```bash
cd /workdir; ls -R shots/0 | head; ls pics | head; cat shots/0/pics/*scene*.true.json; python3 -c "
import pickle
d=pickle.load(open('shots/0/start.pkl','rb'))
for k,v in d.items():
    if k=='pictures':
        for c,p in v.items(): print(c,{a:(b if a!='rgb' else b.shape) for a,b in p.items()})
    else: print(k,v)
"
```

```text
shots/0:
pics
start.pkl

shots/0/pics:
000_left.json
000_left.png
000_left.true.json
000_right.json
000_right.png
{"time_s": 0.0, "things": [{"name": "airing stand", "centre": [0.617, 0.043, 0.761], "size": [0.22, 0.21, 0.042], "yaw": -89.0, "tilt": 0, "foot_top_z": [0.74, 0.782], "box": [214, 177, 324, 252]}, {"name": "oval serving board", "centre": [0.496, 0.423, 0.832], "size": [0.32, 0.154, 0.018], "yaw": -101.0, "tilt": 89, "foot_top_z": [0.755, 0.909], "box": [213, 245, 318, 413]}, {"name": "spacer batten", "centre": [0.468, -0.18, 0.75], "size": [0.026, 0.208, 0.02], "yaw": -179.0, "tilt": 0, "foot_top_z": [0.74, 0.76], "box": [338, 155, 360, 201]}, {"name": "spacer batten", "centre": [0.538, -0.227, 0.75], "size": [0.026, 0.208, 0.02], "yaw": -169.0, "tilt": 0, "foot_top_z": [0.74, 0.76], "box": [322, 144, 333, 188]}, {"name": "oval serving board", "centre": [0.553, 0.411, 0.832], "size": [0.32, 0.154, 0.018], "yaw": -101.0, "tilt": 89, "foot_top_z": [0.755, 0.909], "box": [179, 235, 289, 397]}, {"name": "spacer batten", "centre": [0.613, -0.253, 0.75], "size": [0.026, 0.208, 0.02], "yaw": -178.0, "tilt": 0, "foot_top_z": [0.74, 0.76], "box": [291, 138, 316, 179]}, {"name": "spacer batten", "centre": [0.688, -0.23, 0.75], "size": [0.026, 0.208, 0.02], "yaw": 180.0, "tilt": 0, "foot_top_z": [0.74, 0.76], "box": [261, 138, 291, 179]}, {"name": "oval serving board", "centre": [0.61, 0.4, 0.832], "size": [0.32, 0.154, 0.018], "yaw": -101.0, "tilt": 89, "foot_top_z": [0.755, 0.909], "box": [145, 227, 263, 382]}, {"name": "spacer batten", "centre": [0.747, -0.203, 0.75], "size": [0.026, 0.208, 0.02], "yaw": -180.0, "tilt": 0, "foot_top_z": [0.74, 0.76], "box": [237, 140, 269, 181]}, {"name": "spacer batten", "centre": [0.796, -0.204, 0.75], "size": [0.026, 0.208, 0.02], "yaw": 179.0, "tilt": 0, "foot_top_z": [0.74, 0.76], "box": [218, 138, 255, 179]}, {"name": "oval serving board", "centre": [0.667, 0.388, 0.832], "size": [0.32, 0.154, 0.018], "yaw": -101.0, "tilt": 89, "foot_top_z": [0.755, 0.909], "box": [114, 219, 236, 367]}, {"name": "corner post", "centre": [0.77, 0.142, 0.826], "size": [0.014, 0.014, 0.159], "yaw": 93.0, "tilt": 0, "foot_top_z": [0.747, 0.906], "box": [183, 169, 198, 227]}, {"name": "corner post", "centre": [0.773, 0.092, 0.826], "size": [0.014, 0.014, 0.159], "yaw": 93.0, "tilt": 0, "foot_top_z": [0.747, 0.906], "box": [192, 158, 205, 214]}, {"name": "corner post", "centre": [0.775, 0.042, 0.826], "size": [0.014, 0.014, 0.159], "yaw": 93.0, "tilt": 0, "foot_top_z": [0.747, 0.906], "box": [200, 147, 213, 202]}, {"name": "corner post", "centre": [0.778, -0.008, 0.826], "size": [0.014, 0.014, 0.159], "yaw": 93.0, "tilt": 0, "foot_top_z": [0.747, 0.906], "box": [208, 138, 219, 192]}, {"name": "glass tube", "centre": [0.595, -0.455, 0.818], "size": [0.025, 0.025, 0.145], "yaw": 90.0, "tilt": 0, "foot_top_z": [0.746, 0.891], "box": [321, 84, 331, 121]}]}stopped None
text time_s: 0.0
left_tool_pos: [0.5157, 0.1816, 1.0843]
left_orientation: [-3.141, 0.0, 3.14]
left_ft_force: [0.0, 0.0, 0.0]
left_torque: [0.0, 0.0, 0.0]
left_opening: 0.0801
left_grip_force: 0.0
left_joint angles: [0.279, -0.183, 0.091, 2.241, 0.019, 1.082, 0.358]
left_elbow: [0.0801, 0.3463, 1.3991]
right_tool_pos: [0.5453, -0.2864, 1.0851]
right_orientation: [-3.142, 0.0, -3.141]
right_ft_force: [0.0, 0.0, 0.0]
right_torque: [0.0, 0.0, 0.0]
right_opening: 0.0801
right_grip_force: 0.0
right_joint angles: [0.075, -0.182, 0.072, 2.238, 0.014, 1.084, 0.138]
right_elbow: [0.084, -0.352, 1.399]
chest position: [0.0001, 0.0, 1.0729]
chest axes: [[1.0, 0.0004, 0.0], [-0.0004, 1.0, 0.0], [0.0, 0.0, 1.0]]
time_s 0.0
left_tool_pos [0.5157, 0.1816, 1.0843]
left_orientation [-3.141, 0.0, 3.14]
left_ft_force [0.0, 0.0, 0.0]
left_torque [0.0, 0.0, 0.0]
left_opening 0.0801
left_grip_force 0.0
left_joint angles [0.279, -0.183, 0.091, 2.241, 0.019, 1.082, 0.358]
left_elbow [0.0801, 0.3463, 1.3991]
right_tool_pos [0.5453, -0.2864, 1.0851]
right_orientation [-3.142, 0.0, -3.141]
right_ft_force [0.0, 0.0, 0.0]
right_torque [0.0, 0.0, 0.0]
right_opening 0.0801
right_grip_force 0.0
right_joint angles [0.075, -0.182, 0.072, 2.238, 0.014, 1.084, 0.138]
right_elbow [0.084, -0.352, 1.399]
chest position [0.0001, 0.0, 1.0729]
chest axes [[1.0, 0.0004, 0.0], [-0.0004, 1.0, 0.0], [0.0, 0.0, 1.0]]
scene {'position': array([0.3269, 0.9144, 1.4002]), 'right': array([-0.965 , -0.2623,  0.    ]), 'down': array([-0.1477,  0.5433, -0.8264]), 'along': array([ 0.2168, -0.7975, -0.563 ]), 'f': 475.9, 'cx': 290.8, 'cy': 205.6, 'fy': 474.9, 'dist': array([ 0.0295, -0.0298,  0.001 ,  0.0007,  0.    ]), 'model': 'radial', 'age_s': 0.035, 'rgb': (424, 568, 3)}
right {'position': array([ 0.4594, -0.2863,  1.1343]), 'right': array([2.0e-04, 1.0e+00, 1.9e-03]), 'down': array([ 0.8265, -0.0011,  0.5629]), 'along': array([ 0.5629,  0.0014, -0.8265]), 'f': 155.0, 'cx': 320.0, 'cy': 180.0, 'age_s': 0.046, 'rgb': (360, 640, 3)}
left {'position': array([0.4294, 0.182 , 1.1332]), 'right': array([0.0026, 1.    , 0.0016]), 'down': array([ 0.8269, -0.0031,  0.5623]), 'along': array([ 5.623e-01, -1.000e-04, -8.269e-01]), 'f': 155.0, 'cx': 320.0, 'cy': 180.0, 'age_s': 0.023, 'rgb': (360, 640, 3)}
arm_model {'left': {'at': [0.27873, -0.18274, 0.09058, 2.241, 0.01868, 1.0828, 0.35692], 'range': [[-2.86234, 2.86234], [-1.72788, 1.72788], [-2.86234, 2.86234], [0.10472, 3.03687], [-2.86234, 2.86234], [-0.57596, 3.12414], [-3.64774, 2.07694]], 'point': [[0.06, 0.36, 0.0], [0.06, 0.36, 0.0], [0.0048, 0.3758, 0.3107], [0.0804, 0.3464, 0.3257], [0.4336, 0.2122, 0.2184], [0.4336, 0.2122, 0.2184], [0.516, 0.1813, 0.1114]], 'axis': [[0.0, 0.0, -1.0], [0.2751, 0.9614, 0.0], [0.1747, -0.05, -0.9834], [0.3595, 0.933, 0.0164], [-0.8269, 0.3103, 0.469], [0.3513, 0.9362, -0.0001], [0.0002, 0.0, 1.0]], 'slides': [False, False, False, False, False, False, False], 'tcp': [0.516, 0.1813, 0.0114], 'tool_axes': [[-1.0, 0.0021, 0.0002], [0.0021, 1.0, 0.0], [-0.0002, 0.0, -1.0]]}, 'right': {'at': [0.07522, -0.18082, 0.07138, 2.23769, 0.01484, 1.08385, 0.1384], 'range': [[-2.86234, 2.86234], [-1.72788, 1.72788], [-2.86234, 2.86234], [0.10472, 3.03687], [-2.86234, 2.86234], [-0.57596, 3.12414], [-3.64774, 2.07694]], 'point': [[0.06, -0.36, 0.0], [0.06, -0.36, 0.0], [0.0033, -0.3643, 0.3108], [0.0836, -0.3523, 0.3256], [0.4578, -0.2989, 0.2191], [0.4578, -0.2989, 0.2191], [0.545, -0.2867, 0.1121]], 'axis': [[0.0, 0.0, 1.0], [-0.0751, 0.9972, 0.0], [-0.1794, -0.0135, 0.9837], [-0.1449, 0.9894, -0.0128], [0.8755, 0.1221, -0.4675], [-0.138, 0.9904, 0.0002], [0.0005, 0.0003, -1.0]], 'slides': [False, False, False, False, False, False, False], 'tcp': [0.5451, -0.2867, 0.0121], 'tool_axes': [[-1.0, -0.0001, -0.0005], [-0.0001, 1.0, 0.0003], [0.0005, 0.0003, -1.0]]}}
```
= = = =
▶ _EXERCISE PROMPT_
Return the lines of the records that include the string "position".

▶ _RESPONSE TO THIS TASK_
chest position: [0.0001, 0.0, 1.0729]
chest position [0.0001, 0.0, 1.0729]
scene {'position': array([0.3269, 0.9144, 1.4002]), 'right': array([-0.965 , -0.2623,  0.    ]), 'down': array([-0.1477,  0.5433, -0.8264]), 'along': array([ 0.2168, -0.7975, -0.563 ]), 'f': 475.9, 'cx': 290.8, 'cy': 205.6, 'fy': 474.9, 'dist': array([ 0.0295, -0.0298,  0.001 ,  0.0007,  0.    ]), 'model': 'radial', 'age_s': 0.035, 'rgb': (424, 568, 3)}
right {'position': array([ 0.4594, -0.2863,  1.1343]), 'right': array([2.0e-04, 1.0e+00, 1.9e-03]), 'down': array([ 0.8265, -0.0011,  0.5629]), 'along': array([ 0.5629,  0.0014, -0.8265]), 'f': 155.0, 'cx': 320.0, 'cy': 180.0, 'age_s': 0.046, 'rgb': (360, 640, 3)}
left {'position': array([0.4294, 0.182 , 1.1332]), 'right': array([0.0026, 1.    , 0.0016]), 'down': array([ 0.8269, -0.0031,  0.5623]), 'along': array([ 5.623e-01, -1.000e-04, -8.269e-01]), 'f': 155.0, 'cx': 320.0, 'cy': 180.0, 'age_s': 0.023, 'rgb': (360, 640, 3)}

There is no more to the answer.